In upstream instances for subsurface models it’s difficult to see trends, because of the nature of the reservoir. We start off with high pressures, and flowrates, and these continually change over time.  The compositions oil / gas / water and their relative proportions change as well over time.  With all of these items changing overtime it’s sometimes difficult to detect small changes by simply looking at the data.  As shown in the previous examples if you Benchmark Against PhysicsTM it becomes very clear what’s happening.

 

The last item we will add to the bar graph tool (Figure 6) is a bar for the original design capacity.

 

Figure 6. ACTUAL / MODEL / ORIGINAL DESIGN CONDITIONS

 

 

 

KEY QUESTION – CASE 4

How can we increase the Gas Plant Throughput to full capacity?

 

BACKGROUND

You get a call from one of your Gas Plants in Europe, and it’s having a problem. It used to operate at full capacity, but something has changed and the operators can’t get more than 50% capacity through the plant. The plant processes several Billion Standard Cubic Feet of gas per day, and at current rates will lose over a $1 Billion USD this year if it is not corrected.

 

 

You build a model to compare actual performance with theoretical, and you build the bar charts for major pieces of equipment throughout the gas plant. The plant is a straight refrigeration gas plant that has stabilization of recovered liquids. It’s been there for 20 years operating without a problem. It processes about one third of the gas coming into the country.

 

 

After looking at the model and the graphs it’s clear to you what the problem could be. I flew from Houston to London. Visited the plant. Assessed the situation, and made some setpoint changes with the operators which resolved the issue, and then flew back to Houston the next day.

 

 

Why did I take the time to visit the plant?
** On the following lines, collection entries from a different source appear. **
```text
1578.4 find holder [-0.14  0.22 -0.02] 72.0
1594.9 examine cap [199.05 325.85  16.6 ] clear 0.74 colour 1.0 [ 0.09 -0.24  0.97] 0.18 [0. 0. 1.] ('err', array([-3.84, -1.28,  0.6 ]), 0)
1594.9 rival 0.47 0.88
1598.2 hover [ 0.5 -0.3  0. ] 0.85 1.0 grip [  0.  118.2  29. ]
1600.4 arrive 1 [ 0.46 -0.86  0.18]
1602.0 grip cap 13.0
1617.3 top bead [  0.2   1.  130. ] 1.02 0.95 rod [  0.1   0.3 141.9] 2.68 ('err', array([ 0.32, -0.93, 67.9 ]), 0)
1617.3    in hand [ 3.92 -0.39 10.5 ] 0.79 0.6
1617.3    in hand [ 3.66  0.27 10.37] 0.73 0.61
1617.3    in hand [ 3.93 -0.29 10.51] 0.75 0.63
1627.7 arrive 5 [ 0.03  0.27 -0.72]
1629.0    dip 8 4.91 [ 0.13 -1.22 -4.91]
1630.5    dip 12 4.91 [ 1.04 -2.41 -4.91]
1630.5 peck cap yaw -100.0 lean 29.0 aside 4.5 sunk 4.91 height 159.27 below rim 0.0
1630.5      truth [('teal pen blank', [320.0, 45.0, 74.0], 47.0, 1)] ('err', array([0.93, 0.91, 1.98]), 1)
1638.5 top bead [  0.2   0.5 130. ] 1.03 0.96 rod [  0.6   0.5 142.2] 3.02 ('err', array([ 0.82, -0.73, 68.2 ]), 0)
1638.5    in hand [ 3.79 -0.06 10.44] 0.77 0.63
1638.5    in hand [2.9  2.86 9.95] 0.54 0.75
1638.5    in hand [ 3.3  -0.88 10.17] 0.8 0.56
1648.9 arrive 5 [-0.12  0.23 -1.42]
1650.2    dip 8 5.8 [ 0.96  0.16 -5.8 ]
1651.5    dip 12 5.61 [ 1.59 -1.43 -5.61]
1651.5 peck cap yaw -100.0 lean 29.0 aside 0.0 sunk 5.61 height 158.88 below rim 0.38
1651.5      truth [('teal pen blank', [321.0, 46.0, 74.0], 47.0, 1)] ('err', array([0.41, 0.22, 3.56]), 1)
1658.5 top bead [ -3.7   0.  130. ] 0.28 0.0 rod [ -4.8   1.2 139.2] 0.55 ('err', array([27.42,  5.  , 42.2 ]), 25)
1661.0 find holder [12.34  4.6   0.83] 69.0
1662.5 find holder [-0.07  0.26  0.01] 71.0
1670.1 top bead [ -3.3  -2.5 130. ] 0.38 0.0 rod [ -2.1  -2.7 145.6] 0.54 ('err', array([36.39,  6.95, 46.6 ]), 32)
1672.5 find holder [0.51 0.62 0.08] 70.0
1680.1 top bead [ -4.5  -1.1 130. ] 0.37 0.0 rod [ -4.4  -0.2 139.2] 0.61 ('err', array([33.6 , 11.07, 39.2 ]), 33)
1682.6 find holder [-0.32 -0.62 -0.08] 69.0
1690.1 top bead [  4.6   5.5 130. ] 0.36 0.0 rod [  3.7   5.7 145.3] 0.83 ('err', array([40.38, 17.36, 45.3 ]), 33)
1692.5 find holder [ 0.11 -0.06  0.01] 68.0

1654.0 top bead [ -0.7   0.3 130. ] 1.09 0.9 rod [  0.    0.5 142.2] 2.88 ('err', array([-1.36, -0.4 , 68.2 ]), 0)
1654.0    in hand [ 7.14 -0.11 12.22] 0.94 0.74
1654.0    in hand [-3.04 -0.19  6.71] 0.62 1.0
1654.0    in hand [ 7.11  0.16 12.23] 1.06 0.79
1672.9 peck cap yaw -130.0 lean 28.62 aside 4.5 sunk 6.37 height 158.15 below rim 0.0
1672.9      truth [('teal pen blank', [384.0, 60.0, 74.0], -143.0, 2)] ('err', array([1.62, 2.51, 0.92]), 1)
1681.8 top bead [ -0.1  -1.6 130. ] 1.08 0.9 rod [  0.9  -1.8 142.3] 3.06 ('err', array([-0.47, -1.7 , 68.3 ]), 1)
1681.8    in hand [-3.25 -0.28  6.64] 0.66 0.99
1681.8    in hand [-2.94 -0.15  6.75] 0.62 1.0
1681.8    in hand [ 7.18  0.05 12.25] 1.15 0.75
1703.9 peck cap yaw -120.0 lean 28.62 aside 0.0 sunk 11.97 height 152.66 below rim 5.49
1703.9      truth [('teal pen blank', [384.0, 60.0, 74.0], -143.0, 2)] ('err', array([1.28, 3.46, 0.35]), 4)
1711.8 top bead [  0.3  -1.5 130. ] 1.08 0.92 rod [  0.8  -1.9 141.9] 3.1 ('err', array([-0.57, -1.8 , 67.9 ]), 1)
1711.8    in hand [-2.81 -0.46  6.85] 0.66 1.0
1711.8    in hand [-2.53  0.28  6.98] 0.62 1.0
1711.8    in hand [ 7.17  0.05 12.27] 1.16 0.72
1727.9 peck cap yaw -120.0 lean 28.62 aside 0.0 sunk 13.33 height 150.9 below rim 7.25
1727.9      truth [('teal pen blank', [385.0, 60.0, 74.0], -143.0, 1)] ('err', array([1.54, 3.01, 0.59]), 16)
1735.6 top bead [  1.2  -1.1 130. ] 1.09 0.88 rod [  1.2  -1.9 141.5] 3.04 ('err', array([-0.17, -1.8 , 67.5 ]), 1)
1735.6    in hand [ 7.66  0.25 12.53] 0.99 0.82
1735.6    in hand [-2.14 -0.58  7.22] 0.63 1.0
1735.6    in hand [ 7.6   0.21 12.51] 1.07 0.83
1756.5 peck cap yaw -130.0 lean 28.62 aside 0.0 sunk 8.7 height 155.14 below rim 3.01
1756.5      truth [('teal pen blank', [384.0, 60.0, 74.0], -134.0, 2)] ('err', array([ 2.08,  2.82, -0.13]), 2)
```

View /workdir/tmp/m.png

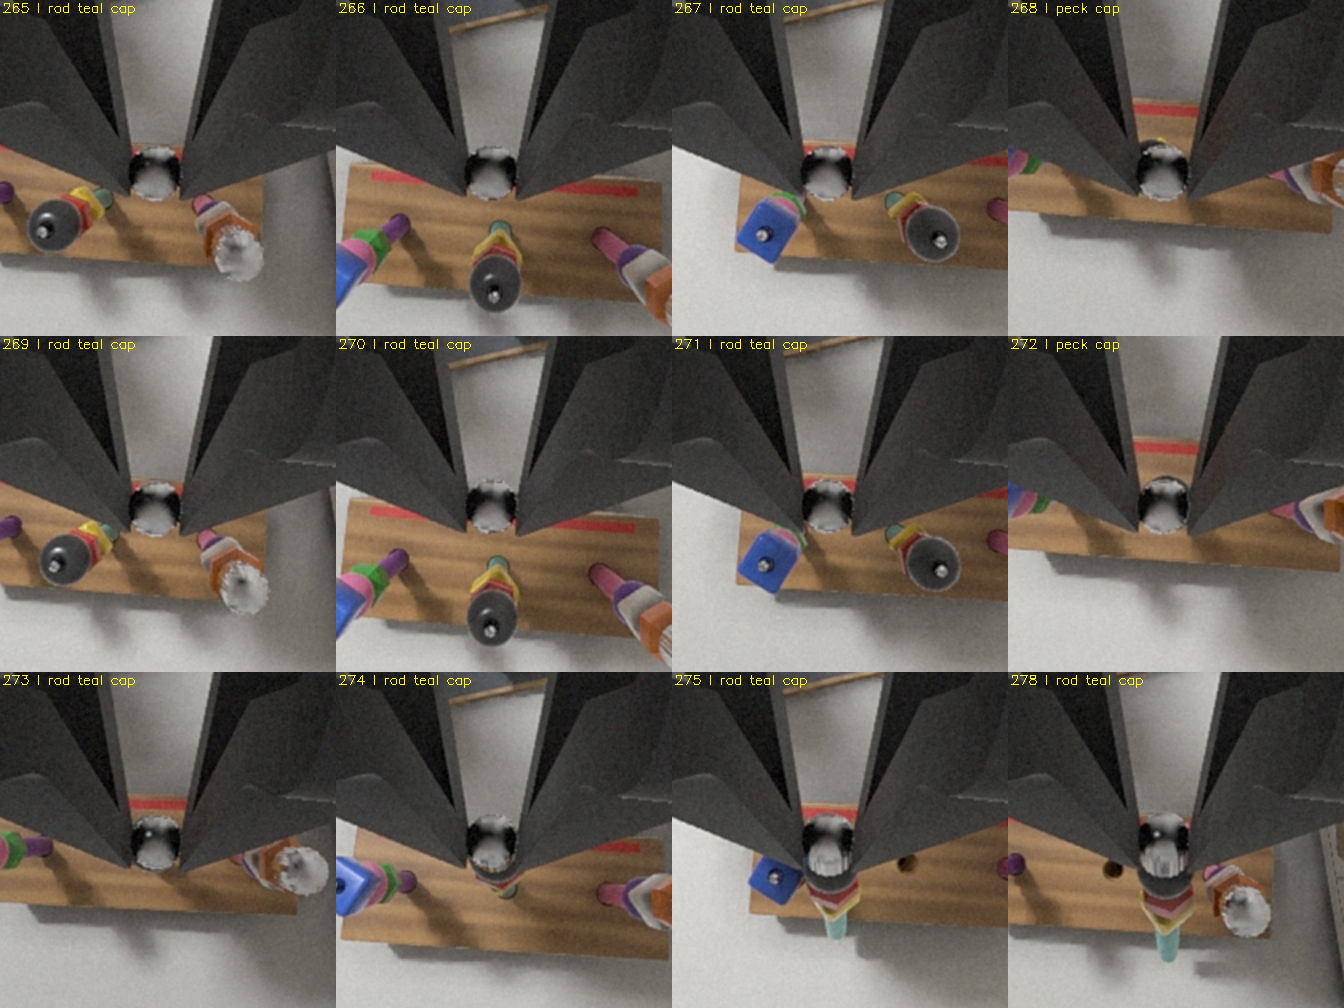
Below is some sage advice from Norman Lieberman [3].

 

“The tech service engineers employed by my clients, who work with me on these jobs, always ask what special techniques I employ to solve these problems. The procedure I use is the same one I used 10 years ago:

  1. Discuss the problem with the shift operators.
  2. Personally collect field data and carefully observe the operation of the unit.
  3. Develop a theory as to the cause of the malfunction.

 

The error my clients often make is that they develop a theory, usually with process computer simulations, as to the cause of the malfunction. The theory is then reviewed with management and other technical personnel at a large meeting. If no one objects to the theory, it is accepted as the solution to the problem. Typically, no one at the meeting has discussed the problem or the solution with the shift operators, nor has anyone personally observed the process deficiency in the field. Finally, the intended solution is not put to a plant test to see if it is consistent with the problem. This approach to solving refinery process problems by the major oil companies often results in wasting capital resources and engineering man-hours.”

 

 

Figure 7. Gas Plant Process Flow Schematic UNISIM

 

 

The plant schematic is shown in Figure 7, and it’s a straight refrigeration plant with a low temperature separator and liquids stabilizer. The plant must meet a gas dewpoint specification and a maximum liquids vapor pressure – RVP (Reid Vapor Pressure). Figure 8. Presents Benchmarking Against Physics bar charts for the key components in this gas plant. Note that the RVP of 6 psi (42 kPa) is well below specified value of 12 psi (83 kPa) and the plant is operating at 50% of inlet capacity.  The chiller is fully loaded.  The stabilizer overhead compressor is fully loaded. They are meeting all specs.

 

 

Figure 8

 

 

Figure 9 presents the gas plant schematic with bar charts for Benchmarking Against Physics.

 

Figure 9

 

 

So what’s your conclusion? The stabilizer overhead compressor is a bottleneck and current operations are over stabilizing the liquids sending too much vapor overhead (Producing a 6 psi (41 kPa) RVP versus a specification of 12 psi (83 kPa)).  If (they drop) the stabilizer bottoms temperature is reduced they will unload the stabilizer overhead compressor.  If they still are exceeding the stabilizer overhead compressor, then they can reduce the liquids recovery by not chilling the gas as much.  This will reduce the amount of liquid requiring stabilization.  The next limit is the gas dewpoint spec, and they will need to chill the inlet gas sufficiently enough to meet the specification.  Then they can begin increasing the inlet gas rate until they reach design maximum conditions.

 

 

Visiting the site, I found the plant operating as UNISIM predicted and the bar charts show. The operator’s mindset was that they needed to always chill the inlet gas to the maximum to make the company the most money. Then they backed themselves into a corner with the stabilizer operation. I went on rounds with them, and then suggest we try another approach and followed their management of change process to make setpoint changes. I explained the model results with them, and what we should expect to see as each change was slowly made. I have never shutdown a facility while making changes in 38 years because you always go slowly and are physically present to witness the cause and effects of changes. You never want to make a change and then hear the hiss of air leaving shutdown valve actuators and then have the lights go out. Going slowly builds the confidence of the operators in you and what you are doing.  Bottom line is two temperature setpoints were adjusted within limits, and the plant was returned to full capacity in 8 hours.  I then headed back to Houston for more adventures.

 

 

And as promised at the start of this TOTM…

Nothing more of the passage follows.